従来は、情報システムの全プロセスの一括請負契約が通常でした。それに対して現在では、RFP作成から提案書を受けて分析し外部設計書を作るまでの業務(上流工程)と、外部仕様書ができてから、それに基づいて情報システムを構築する業務(下流工程)、運用業務などに多段階に分割して、それぞれ個別に契約することが推奨されています。
一括契約が行われてきたのには、次の理由(誤った認識)があります。
- コストが下がる?
プログラミングなどの下流工程が開発費用の大部分を占めていたころは、上流工程は下流工程を受注するためのサービスであるとの認識があり、一括契約にすれば安価になると思われていたのです。
現在では下流工程の生産性が向上し、上流工程の割合が増大してきました。しかも、上流工程の適否が情報システムの価値を決定するとの認識が高まりました。ベンダは無料サービスどころか、付加価値の高い分野だと認識しています。そのため、一括契約にしても、必ずしも安価になるとはいえません。
- 作業が円滑になる?
上流工程を受注したベンダに下流工程も受注させれば、再度の説明が不要で円滑になると思われます。それは正しいこともあります。しかし、それでは上流工程での文書化がおろそかになる危険があり、
ITガバナンスの観点から不適切です。
また、一般に上流工程を得意とするベンダは、下流工程は下請を利用しており、そこで再度の説明が行われ、その費用は受注費用に加算されるので、結局は同じことだといえます。むしろ、発注者が実際に下流工程ベンダに直接説明するほうが誤解が少なくなります。、上流工程の厳密な文書化が重要です。
多段階契約には、次のメリットがあります。
- リスク回避ができる
情報システム開発には多様な不確定要因(リスク)があります。
・担当者へのヒアリングを行うのに伴い、RFP・提案書の段階とは異なる要件が出現する。
・システム仕様書が合意され開発が開始されてから、要件の追加や変更が出現する。
・利用予定のハードウェアが期待した性能が出ないことが判明する。
・利用予定のOSやミドルウェアが、期待した機能をもたないことが判明する。
そのため、当初の見積金額や納期と実際に開発にかかった費用や納期の間に大きなギャップがあり、それをめぐって発注者とベンダの間でトラブルが生じます。
多段階分割契約にすることにより、個々の契約範囲でのリスクを低減することができます。
- 適切な仕様ができる
情報システムの成否は、上流工程(要件定義)の適否が大きな影響をもつことが認識されるようになりました。ところが、下流工程を発注するベンダに、上流工程を依頼すると、上流工程がベンダの下流工程に好都合な仕様になることがあります。それを回避するために、分離した契約にするのが適切です。
- 専門ベンダが起用できる
ベンダには、それぞれ特徴があります。一般にシステムインテグレータのような大規模ベンダは、上流工程の分野に優れていますが、労働集約型の下流工程を担当させるには人件費が高いし、下請を利用する場合には管理費を上乗せするので高コストになります。

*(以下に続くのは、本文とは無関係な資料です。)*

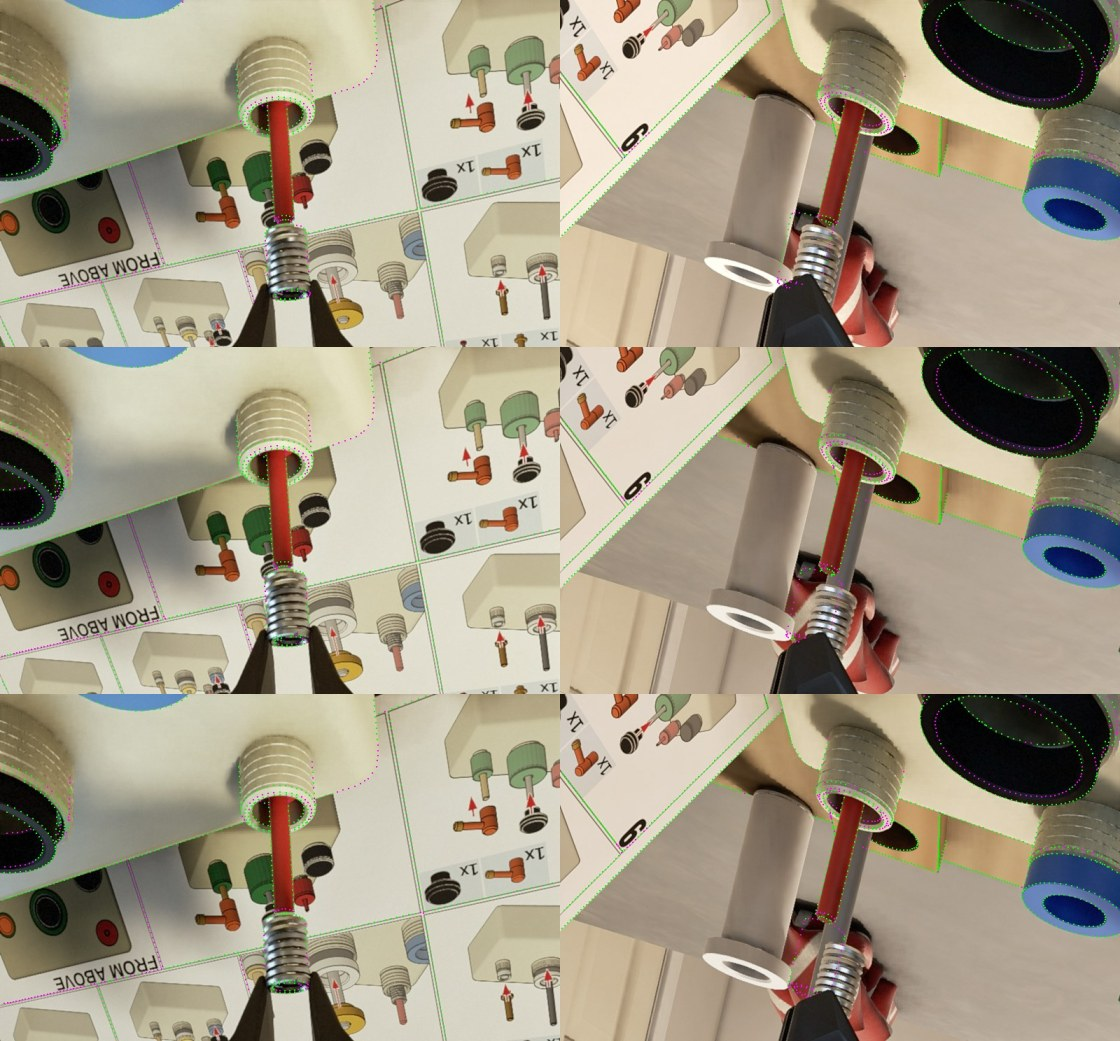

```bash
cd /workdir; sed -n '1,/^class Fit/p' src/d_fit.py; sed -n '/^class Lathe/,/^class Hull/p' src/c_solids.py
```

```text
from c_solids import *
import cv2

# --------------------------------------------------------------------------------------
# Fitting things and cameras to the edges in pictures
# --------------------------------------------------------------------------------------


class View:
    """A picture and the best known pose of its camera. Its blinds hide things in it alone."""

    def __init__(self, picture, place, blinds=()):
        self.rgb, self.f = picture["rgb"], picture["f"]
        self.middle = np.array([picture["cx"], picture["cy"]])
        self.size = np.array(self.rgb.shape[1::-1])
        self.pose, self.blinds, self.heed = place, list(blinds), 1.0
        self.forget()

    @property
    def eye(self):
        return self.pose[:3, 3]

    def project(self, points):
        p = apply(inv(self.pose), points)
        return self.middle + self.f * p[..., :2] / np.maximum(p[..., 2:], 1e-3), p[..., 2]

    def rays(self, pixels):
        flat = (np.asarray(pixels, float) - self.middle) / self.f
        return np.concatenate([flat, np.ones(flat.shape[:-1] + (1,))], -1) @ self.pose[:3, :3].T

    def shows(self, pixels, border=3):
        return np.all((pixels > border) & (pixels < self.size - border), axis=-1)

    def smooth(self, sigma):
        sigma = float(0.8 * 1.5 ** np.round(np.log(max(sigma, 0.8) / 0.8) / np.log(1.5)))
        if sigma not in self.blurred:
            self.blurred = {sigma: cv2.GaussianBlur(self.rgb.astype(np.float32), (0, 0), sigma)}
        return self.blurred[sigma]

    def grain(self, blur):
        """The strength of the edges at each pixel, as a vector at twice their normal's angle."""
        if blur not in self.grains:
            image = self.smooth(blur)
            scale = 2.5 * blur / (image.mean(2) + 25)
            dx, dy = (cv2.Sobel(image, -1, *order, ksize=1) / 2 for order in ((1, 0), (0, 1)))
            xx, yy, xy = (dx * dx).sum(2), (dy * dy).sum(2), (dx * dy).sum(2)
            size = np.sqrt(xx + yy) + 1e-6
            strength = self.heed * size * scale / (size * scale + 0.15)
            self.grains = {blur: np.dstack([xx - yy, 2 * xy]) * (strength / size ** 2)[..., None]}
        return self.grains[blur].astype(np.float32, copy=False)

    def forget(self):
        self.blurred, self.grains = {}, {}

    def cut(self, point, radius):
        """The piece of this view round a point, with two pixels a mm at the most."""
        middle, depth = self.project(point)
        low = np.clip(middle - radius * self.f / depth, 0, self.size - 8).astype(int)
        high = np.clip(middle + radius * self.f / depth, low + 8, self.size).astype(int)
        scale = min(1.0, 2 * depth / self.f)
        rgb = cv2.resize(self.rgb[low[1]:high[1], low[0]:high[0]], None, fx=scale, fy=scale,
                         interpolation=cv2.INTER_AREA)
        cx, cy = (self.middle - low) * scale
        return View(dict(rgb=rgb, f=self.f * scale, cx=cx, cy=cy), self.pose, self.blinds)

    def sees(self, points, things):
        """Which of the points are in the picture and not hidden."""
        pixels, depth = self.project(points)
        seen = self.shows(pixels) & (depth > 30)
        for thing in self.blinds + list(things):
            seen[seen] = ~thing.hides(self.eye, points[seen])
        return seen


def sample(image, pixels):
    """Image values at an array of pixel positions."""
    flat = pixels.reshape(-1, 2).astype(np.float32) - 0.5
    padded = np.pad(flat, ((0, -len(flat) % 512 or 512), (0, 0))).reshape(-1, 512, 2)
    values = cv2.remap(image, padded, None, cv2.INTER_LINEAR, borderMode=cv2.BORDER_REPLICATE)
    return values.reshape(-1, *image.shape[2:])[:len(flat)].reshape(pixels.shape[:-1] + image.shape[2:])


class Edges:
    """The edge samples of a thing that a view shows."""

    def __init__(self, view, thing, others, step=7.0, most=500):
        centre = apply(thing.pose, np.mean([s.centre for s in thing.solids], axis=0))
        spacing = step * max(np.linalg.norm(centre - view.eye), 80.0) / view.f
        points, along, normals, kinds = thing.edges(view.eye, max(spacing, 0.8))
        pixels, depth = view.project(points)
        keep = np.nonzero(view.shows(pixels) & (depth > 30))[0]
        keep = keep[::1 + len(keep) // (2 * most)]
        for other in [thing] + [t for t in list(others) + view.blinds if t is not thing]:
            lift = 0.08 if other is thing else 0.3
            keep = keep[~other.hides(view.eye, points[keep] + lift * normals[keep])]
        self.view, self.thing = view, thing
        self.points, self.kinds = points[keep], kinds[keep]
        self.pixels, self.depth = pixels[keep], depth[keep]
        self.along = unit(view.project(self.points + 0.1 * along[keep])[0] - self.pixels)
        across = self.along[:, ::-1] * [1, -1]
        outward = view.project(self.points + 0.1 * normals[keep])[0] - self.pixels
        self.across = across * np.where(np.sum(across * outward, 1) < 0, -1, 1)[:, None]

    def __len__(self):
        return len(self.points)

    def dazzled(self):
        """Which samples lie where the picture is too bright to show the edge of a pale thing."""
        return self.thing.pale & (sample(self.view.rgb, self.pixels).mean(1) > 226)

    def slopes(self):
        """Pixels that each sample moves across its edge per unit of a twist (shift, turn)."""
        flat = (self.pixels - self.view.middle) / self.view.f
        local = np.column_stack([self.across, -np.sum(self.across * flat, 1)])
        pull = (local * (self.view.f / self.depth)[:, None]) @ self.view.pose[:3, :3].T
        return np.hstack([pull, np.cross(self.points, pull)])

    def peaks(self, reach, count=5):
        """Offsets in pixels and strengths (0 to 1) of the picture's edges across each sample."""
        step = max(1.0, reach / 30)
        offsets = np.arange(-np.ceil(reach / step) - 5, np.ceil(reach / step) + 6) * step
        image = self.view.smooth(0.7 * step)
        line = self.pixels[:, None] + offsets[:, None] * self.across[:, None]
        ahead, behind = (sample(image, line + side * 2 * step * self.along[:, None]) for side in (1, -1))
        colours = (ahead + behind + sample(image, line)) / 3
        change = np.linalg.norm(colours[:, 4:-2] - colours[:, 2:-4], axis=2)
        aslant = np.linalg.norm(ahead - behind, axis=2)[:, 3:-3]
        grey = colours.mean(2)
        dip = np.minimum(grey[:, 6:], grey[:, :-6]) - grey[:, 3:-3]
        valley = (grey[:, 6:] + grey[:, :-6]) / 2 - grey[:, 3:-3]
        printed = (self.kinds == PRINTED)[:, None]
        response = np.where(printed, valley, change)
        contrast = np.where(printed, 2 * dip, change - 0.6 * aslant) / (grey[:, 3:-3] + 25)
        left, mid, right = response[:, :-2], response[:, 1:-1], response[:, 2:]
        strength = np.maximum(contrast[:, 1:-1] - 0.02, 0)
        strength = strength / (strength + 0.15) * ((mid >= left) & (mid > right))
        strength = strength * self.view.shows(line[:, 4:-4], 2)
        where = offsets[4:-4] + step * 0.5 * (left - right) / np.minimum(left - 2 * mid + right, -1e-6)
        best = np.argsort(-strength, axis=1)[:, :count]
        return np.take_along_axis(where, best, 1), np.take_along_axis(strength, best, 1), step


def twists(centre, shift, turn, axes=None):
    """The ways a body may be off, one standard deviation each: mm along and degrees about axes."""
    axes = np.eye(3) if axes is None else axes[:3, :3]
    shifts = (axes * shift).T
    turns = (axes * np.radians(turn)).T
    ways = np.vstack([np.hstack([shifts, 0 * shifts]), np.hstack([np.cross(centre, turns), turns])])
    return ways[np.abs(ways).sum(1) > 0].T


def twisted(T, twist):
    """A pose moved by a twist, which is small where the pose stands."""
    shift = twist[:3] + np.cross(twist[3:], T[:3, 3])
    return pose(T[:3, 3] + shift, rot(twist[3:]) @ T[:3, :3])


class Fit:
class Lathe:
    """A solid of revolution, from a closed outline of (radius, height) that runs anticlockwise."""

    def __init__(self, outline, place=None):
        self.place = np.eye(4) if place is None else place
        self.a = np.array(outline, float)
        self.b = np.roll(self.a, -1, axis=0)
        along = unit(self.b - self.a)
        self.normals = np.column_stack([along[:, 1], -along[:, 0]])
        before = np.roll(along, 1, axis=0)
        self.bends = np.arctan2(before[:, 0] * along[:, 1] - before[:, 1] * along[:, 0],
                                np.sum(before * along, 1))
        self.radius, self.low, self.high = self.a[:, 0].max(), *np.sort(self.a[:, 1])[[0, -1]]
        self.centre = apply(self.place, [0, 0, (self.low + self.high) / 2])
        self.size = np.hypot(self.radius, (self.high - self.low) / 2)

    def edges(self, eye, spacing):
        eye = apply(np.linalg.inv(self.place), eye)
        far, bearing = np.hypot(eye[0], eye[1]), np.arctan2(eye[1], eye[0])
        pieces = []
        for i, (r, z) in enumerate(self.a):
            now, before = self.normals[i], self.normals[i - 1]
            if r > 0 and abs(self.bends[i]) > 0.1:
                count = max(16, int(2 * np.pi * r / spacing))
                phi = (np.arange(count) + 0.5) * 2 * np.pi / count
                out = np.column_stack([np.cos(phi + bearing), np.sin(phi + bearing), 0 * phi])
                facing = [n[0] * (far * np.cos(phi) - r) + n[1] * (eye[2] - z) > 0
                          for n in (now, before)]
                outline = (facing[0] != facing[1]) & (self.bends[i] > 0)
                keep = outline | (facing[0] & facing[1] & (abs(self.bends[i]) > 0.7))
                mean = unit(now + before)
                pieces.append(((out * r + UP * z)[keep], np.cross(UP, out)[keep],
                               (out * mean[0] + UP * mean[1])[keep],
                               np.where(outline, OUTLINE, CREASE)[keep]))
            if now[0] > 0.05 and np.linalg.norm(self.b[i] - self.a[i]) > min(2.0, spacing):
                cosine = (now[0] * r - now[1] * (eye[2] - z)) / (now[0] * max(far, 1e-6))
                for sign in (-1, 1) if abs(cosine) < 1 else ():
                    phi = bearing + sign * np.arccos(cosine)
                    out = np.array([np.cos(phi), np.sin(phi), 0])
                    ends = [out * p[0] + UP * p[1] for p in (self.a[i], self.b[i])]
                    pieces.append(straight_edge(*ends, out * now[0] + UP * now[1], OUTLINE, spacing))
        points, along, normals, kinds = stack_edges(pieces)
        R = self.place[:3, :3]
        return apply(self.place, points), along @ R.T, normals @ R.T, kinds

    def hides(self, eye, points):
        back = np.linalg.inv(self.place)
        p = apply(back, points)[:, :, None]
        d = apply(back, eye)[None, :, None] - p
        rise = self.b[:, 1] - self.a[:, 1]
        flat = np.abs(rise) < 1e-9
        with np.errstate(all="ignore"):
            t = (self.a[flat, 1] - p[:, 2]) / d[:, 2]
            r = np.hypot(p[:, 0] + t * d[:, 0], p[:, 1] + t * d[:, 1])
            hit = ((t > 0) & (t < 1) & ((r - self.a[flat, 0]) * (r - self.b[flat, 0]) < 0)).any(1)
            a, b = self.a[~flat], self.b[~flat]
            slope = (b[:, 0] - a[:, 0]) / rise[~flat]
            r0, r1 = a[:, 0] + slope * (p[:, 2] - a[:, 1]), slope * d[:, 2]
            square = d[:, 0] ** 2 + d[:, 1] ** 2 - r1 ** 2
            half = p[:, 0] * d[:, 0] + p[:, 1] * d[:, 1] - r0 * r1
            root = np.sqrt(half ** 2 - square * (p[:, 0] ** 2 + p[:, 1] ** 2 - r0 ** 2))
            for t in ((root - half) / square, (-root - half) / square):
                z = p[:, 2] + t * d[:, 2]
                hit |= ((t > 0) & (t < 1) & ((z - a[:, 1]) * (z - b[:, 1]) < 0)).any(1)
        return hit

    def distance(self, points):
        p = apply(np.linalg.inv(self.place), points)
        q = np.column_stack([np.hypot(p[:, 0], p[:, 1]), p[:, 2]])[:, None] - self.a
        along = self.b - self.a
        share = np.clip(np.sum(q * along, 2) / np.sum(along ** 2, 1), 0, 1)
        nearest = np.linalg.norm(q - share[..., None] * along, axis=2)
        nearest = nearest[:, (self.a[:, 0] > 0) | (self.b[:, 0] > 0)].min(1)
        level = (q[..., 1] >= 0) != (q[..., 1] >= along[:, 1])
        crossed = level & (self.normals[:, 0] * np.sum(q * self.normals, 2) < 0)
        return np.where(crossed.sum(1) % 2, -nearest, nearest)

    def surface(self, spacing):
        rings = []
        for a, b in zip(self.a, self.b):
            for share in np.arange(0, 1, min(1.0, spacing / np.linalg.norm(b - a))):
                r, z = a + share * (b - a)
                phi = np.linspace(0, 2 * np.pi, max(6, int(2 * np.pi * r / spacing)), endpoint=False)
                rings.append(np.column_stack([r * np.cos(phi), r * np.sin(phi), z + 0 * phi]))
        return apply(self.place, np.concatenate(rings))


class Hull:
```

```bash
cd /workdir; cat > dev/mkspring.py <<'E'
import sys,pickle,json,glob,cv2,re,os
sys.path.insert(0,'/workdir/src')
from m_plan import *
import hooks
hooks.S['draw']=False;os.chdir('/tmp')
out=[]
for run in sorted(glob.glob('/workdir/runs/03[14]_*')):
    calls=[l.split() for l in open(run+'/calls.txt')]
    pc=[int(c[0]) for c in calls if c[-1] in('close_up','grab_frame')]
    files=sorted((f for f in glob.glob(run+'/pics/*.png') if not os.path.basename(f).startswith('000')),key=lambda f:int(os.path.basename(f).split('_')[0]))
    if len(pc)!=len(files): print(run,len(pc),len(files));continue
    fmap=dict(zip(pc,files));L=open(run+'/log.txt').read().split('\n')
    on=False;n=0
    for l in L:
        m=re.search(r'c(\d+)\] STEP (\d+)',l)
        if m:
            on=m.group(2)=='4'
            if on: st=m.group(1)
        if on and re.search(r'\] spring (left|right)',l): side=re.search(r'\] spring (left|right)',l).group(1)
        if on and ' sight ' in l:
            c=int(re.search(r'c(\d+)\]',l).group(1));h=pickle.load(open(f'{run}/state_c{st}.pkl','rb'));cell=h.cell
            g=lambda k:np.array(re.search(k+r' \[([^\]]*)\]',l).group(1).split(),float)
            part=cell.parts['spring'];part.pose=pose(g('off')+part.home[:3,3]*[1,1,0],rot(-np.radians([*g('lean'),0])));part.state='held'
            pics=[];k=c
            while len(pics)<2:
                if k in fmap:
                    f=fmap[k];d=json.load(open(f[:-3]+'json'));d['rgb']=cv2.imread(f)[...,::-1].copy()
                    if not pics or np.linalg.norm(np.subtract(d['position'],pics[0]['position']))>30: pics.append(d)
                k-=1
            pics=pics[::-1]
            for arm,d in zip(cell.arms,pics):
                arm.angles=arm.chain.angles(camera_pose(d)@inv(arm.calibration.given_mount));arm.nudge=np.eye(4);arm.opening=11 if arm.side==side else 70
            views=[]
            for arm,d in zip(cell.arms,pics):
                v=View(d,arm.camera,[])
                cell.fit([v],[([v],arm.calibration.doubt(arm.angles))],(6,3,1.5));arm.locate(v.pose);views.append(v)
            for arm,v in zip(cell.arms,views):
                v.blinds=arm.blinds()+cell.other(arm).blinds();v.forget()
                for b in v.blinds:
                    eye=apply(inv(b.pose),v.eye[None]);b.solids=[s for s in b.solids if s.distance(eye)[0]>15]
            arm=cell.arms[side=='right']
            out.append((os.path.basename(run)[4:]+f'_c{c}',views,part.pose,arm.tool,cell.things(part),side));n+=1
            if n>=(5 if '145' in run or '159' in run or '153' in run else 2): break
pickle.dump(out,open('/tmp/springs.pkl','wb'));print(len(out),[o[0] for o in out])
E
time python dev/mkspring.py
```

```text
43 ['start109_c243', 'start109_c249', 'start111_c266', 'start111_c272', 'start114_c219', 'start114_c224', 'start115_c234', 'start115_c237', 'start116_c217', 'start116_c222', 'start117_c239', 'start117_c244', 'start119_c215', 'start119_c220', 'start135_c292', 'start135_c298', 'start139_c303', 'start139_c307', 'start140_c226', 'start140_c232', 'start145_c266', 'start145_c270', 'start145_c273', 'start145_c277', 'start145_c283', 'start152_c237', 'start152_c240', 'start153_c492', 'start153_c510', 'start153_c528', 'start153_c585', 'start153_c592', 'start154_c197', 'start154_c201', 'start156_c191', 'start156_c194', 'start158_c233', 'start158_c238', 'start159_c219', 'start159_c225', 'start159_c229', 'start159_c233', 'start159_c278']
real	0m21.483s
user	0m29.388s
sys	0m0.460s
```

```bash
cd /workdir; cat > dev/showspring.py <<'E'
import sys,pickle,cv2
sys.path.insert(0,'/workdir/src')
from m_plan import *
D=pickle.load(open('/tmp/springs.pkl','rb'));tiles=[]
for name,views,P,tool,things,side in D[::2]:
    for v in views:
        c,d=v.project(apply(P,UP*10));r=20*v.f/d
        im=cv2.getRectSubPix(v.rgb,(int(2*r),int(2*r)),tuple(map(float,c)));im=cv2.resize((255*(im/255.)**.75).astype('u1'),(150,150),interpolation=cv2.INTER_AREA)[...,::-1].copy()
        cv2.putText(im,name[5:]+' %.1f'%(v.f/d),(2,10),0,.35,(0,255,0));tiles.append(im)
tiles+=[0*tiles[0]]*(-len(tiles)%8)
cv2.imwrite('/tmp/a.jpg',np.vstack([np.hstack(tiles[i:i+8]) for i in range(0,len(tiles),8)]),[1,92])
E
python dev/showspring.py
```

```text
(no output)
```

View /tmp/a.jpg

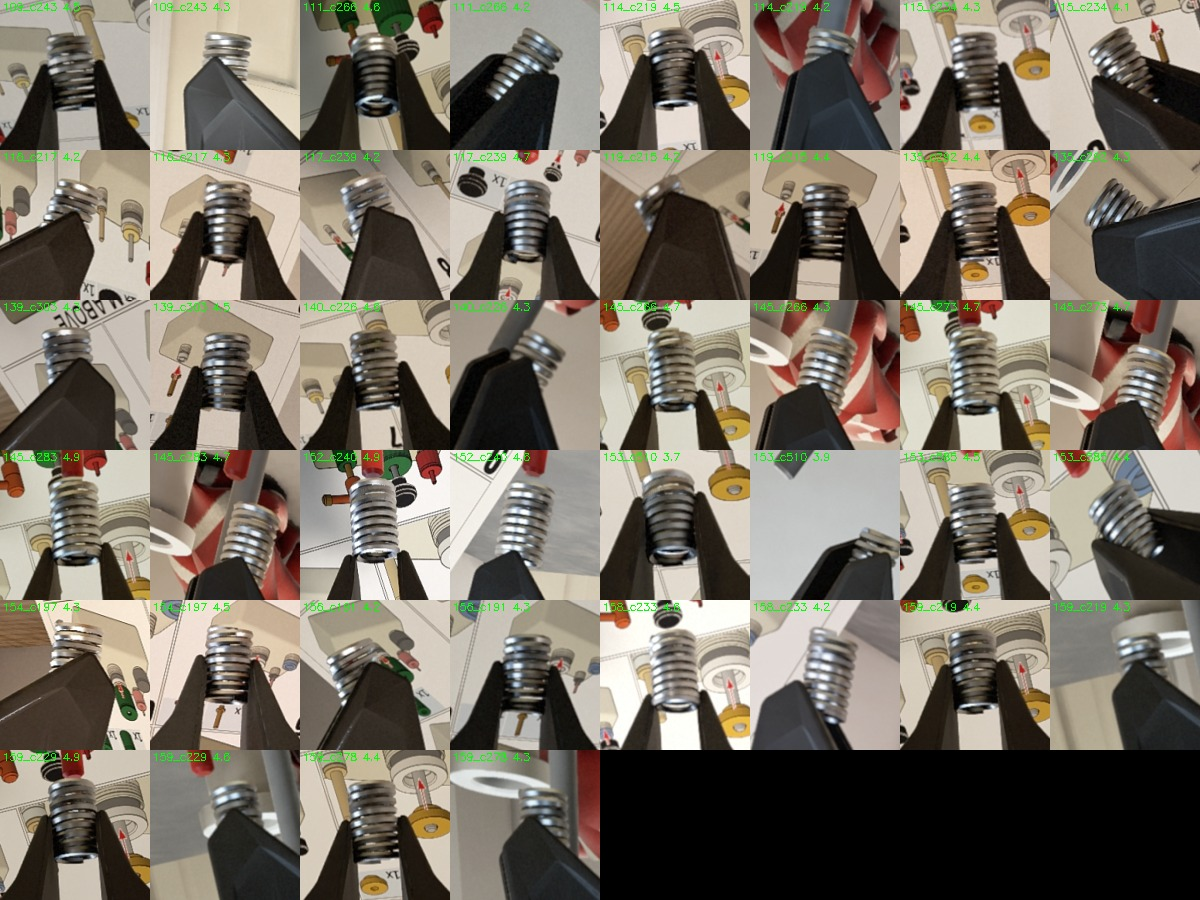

多段階に分割することにより、それぞれの段階で最も適したベンダを起用することができます。
多段階契約の問題として、下流工程を請け負うベンダから、上流工程で作成した外部仕様書が
・内容が不十分なので、再度分析を行う必要がある
・現状の技術水準では実現が困難、あるいは信頼性が低いものになる
・仕様を若干変更することにより、コストを大きく下げることができる
などの指摘が出ることがあります。
発注者が、それが正しい指摘なのか、下流工程の都合で主張しているのかを判断する能力がないと、上流工程の作業が無駄になってしまうことがあります。